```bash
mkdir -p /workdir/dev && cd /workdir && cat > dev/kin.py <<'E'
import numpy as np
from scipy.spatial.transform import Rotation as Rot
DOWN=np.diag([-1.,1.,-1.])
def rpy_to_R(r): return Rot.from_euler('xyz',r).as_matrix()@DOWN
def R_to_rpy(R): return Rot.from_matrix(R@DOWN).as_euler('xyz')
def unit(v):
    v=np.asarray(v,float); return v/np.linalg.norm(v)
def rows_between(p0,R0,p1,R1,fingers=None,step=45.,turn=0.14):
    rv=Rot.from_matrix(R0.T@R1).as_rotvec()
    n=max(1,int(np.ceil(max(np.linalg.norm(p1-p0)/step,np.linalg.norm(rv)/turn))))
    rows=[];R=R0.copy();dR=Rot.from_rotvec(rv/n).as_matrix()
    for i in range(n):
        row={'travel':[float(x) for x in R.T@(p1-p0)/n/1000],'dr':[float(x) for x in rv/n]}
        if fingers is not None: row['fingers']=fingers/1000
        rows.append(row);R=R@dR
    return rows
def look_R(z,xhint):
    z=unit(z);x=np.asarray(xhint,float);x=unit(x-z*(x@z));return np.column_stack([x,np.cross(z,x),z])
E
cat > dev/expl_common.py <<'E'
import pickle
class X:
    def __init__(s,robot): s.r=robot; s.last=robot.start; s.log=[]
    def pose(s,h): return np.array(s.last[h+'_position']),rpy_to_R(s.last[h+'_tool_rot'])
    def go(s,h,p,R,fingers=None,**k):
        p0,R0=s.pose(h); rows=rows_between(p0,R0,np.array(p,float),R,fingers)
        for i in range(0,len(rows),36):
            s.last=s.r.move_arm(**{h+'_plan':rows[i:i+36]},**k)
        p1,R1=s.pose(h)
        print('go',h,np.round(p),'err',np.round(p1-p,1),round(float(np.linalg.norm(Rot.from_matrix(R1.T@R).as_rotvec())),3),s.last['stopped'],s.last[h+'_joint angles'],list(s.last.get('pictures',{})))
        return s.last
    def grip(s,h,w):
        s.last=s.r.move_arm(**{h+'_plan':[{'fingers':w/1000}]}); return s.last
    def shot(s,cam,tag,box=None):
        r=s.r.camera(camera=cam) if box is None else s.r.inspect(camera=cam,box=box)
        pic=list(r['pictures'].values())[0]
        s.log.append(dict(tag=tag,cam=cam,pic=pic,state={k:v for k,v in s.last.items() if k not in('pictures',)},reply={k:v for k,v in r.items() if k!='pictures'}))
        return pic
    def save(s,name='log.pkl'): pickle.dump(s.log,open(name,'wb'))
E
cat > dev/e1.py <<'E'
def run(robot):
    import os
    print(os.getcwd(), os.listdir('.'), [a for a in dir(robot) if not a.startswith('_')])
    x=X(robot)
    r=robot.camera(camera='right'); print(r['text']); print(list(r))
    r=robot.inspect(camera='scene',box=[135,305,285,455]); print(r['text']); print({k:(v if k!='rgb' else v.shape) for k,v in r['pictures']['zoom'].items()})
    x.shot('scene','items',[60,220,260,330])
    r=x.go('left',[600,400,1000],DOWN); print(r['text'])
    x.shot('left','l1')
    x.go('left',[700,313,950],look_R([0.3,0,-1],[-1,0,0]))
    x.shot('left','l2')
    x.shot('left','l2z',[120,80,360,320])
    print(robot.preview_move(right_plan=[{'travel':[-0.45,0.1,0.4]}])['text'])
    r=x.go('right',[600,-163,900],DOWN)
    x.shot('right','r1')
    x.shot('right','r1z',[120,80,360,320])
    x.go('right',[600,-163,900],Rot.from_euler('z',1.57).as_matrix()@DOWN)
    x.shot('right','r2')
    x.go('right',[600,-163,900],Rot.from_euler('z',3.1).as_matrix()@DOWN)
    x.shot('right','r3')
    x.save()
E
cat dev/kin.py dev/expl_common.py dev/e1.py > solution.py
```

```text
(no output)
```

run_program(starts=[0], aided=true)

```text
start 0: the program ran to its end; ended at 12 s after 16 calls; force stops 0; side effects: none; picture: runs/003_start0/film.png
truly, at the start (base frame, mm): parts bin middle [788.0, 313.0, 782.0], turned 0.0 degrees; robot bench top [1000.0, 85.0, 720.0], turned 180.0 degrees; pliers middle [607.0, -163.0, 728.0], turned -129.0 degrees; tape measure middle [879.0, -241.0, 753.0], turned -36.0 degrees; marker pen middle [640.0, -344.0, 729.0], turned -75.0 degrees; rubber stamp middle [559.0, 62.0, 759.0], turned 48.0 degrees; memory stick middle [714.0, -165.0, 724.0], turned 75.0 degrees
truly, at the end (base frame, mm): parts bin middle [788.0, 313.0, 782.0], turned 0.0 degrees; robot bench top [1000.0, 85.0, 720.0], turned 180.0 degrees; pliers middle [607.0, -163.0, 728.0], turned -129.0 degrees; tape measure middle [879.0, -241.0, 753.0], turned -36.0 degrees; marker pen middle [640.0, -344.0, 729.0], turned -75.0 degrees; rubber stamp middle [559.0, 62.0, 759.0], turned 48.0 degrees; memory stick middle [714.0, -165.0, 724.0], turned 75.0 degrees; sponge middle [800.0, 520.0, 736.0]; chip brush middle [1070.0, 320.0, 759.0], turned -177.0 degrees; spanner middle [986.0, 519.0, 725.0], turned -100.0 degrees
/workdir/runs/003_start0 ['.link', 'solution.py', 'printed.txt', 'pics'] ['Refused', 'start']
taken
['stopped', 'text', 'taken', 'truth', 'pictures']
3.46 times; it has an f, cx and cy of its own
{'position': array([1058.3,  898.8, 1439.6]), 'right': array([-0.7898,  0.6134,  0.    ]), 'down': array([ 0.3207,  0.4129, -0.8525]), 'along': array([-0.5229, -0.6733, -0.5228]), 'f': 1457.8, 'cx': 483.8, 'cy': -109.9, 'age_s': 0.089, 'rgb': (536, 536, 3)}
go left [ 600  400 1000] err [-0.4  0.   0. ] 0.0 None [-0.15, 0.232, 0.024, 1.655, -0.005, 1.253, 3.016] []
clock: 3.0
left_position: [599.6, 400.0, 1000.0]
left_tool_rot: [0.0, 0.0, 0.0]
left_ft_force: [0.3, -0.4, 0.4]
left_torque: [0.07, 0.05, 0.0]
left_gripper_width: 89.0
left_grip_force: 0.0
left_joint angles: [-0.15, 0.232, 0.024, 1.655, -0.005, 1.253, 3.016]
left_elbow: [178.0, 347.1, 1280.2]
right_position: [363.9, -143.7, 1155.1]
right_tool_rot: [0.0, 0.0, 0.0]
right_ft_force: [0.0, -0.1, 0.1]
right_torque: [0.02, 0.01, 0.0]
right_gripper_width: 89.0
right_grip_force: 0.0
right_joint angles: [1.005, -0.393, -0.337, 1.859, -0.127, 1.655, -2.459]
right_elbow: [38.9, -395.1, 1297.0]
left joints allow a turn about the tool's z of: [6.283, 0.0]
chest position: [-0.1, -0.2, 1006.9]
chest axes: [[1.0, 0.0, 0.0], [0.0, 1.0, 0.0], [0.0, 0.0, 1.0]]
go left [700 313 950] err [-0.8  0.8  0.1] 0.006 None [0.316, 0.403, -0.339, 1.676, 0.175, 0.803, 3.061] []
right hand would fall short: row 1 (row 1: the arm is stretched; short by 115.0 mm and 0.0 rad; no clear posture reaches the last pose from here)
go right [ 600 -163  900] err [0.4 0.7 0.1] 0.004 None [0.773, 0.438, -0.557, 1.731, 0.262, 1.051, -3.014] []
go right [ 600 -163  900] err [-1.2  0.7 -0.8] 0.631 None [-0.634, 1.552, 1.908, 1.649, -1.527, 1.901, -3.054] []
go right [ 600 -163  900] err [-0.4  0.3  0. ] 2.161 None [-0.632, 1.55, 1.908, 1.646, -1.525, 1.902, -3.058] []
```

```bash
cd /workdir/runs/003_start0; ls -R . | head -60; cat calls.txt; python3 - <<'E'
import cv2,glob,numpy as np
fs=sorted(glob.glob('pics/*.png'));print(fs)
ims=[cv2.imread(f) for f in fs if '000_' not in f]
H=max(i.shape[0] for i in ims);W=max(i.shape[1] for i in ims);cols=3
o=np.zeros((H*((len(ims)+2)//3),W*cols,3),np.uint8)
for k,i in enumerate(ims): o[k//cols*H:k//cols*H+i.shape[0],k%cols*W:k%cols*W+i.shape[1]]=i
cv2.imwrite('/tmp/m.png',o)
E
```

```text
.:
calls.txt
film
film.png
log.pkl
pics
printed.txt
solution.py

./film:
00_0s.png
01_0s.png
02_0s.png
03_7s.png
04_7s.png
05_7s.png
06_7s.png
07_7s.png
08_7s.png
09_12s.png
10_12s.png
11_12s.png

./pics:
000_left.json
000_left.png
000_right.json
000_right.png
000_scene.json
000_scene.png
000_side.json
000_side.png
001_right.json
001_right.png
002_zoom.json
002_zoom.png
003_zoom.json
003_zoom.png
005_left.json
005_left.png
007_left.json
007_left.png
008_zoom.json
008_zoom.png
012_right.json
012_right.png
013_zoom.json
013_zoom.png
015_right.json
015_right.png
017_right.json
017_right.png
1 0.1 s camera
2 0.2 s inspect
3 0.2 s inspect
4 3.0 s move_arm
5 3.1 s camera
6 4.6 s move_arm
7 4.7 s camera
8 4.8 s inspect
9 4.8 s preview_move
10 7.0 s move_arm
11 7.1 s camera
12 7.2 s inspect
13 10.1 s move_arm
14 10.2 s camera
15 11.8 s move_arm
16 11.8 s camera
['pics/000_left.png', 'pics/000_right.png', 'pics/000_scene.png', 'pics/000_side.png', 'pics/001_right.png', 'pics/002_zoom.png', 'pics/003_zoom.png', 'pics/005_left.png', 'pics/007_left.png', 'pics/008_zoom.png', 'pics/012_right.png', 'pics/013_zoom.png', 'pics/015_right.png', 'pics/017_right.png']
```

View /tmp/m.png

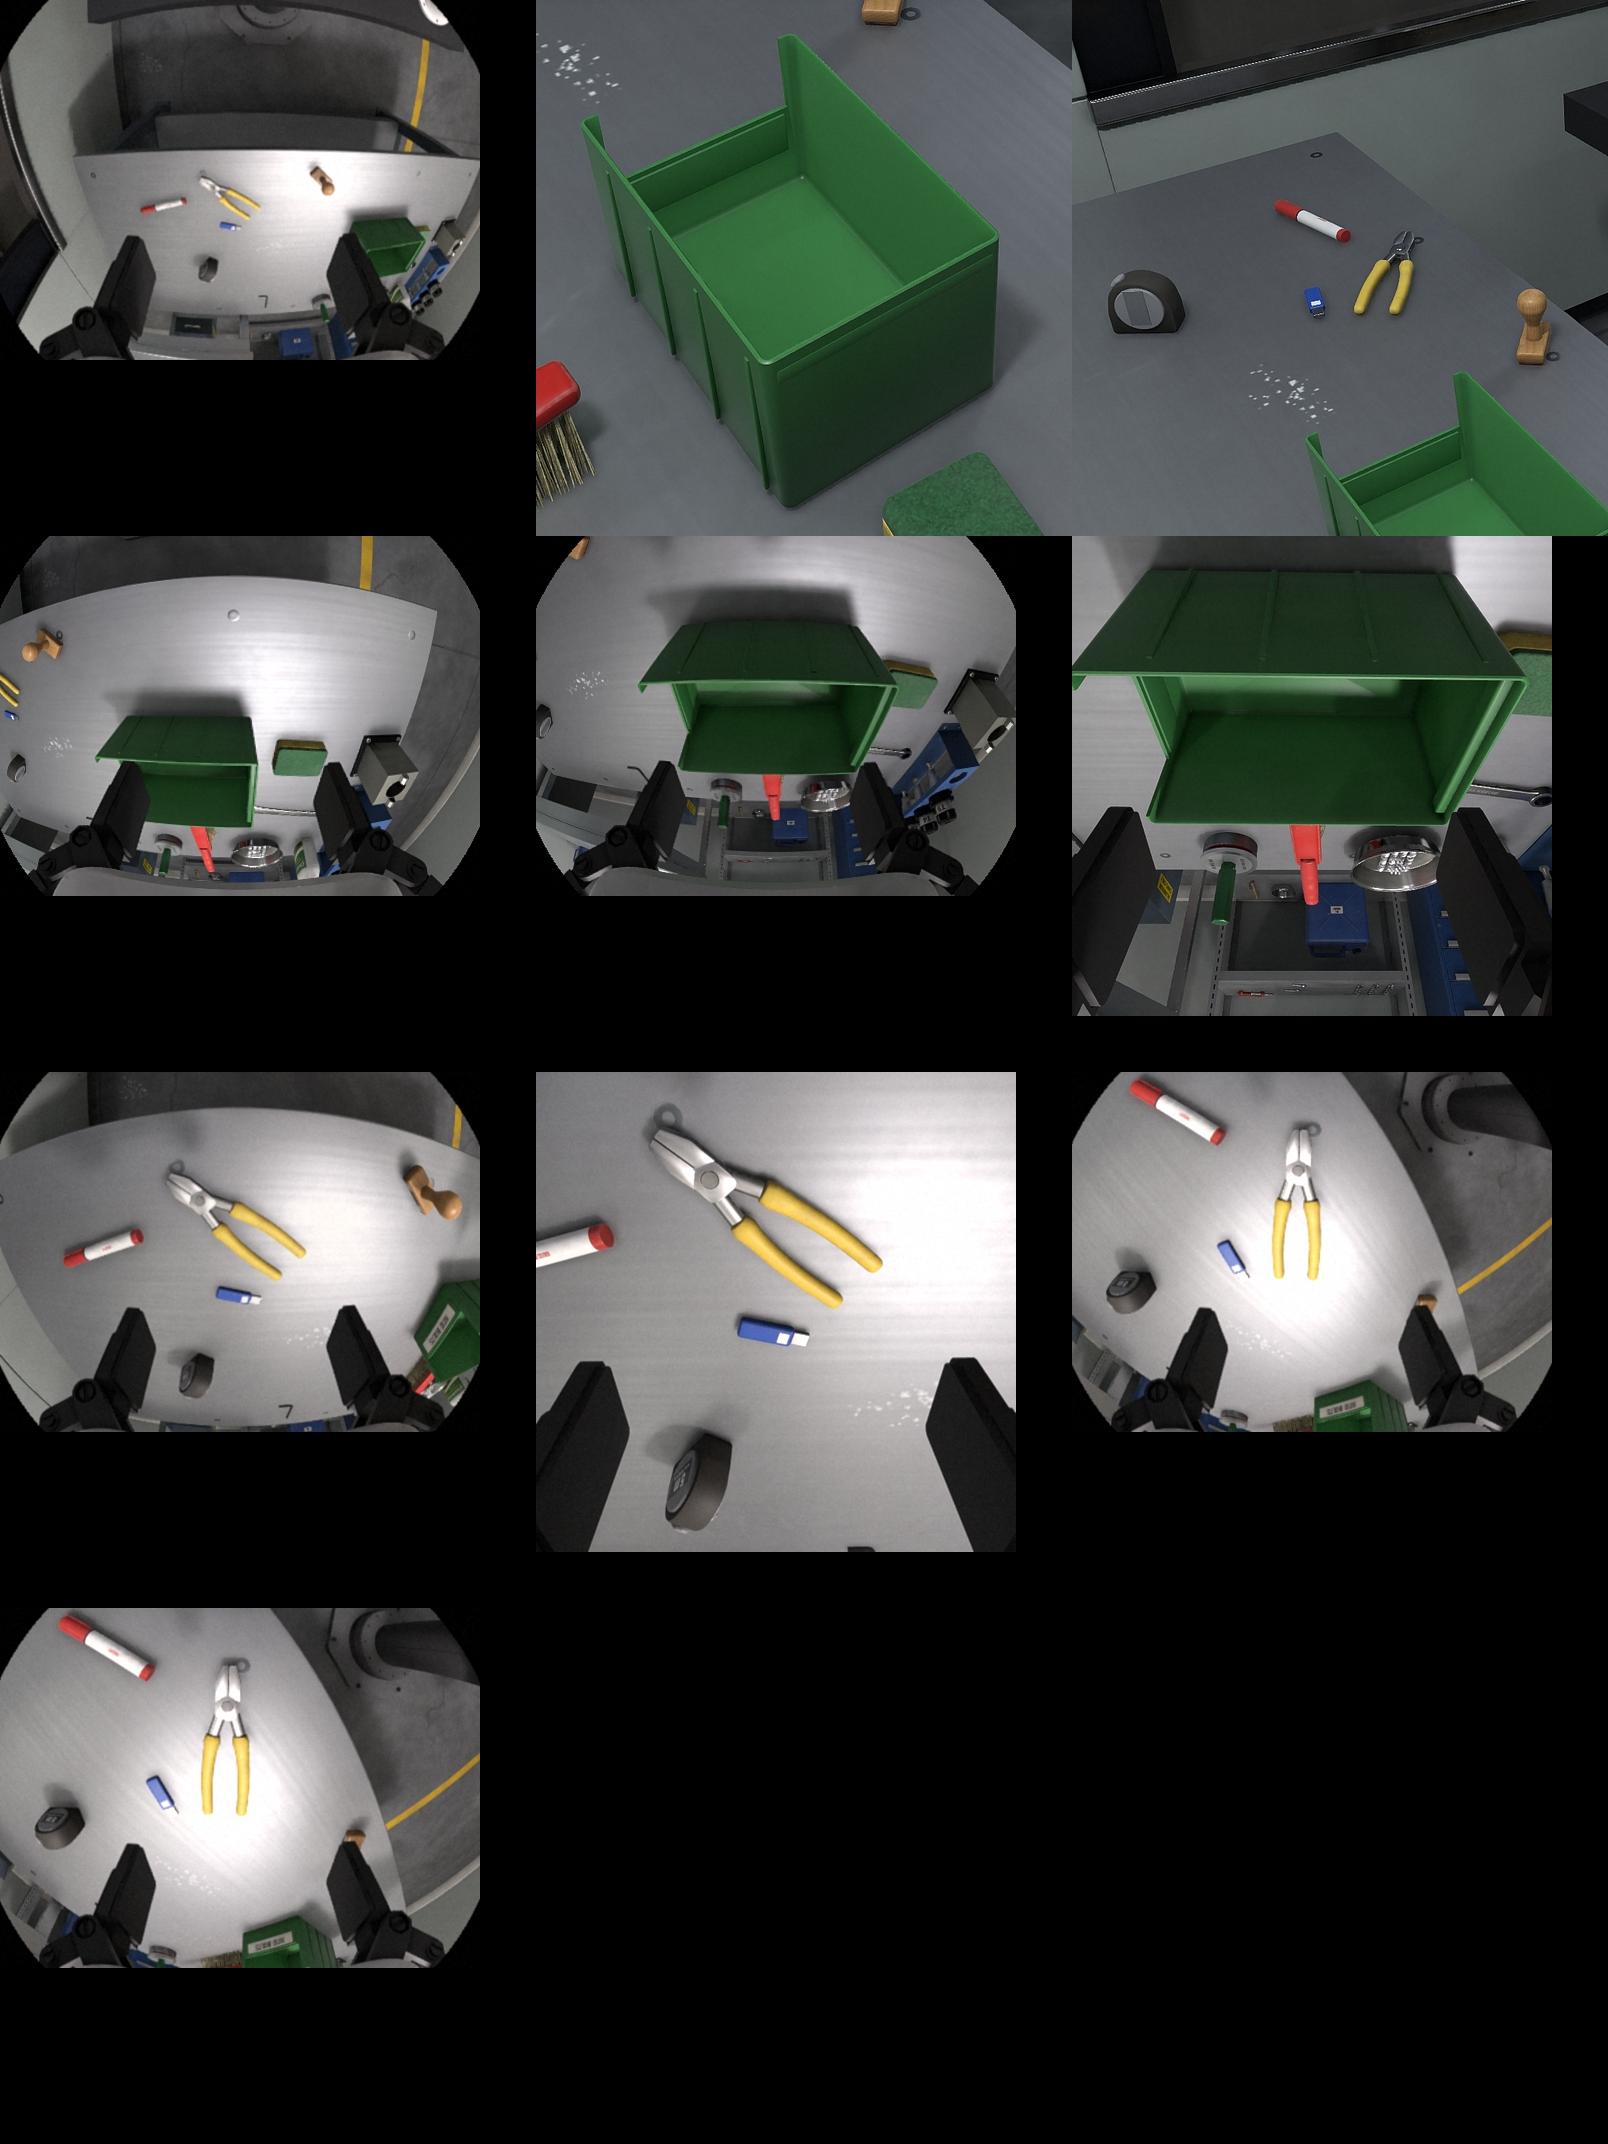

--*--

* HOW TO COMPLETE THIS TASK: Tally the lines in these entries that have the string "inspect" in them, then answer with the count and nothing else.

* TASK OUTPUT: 6